Community Property (or co-ownership)
There currently are nine states that allow married people to purchase property, either together or individually, as community property. They are Arizona, California, Idaho, Louisiana, Nevada, New Mexico, Texas, Washington and Wisconsin This basically means that each person owns 50%, but each needs to write in their Will how their share is to be divided when they die.  If the ownership is community property with rights of survivorship, however, then the deceased spouse's interest terminates once they die, and the surviving spouse owns the entire property.  A special advantage is that community property assets (such as the house) Willed to a surviving spouse receive a new "stepped-up basis" to market value on the date of death.  The stepped-up basis means that when the property is eventually sold, there is less taxable gain. 

Living Trust
A living trust can be created only in the name of individuals who are alive.  A Living Trust is like having another "entity" own and control your assets, including your home.  That "entity" belongs to you, or others designated as trustees, who "own" the entity. While the creator of the Living Trust lives, the Trust is revocable (can be changed during your life). Upon the death of the creator of the Living Trust, it becomes irrevocable (cannot be changed).  A major advantage is that court probate costs and delays are avoided because the assets in the Trust automatically pass according to the dictates of the Trust.

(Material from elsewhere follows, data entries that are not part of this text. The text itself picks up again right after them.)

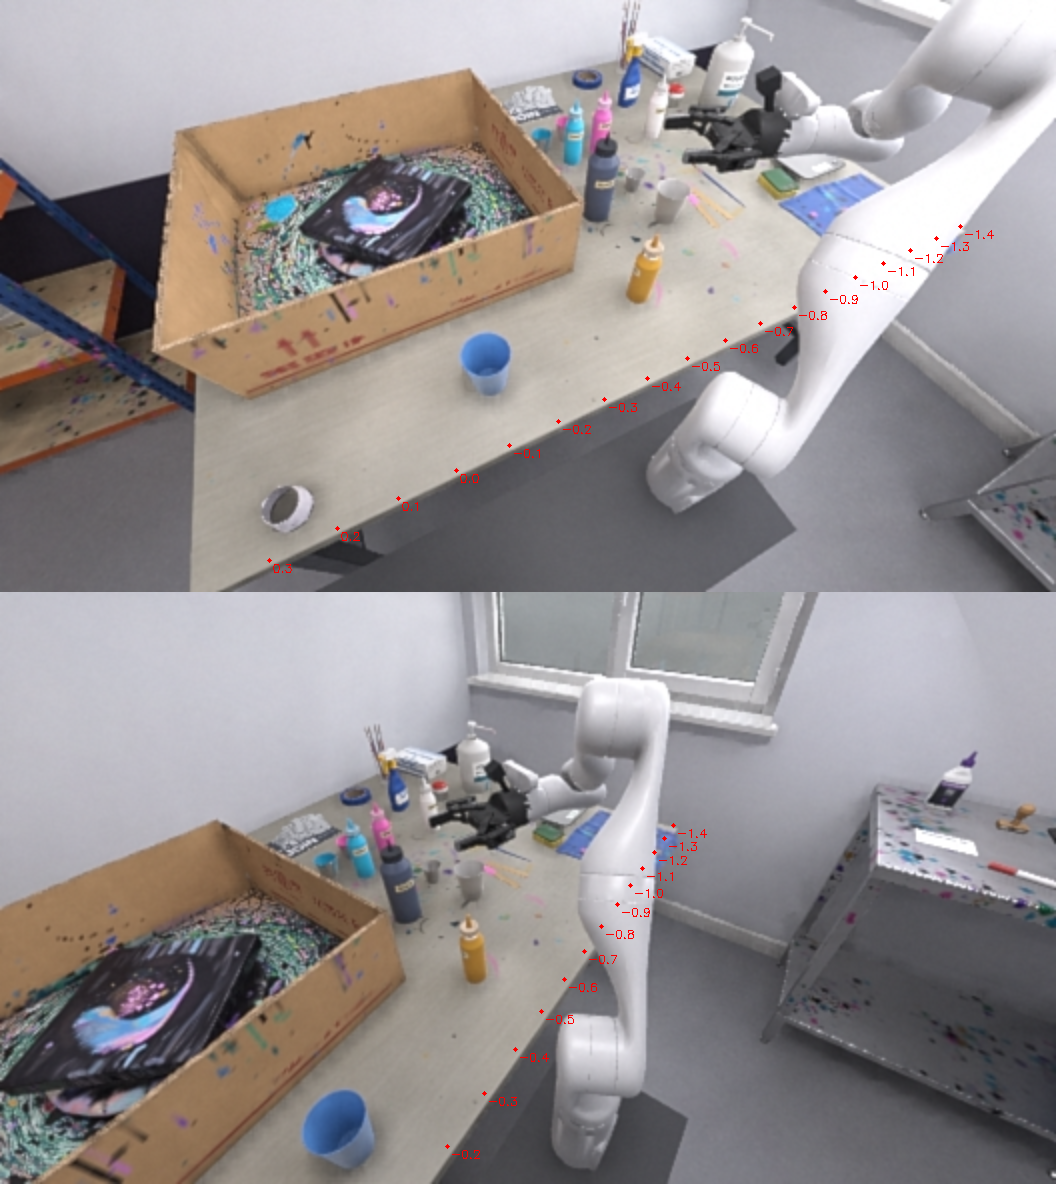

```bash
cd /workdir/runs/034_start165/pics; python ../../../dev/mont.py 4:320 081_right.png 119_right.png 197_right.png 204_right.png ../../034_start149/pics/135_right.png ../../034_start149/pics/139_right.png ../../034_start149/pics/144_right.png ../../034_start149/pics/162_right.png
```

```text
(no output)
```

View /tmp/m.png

Privacy is another major advantage in setting up a Living Trust. Also court challenges of living trusts are virtually impossible, whereas Will challenges by disappointed relatives is much more frequent.  A trust document does not become public upon the death of the trust-holder unlike a Will which does.  Some mortgage lenders will not allow a buyer to close the transaction in a Trust.  There is usually no problem with transferring it in to a Trust after the close.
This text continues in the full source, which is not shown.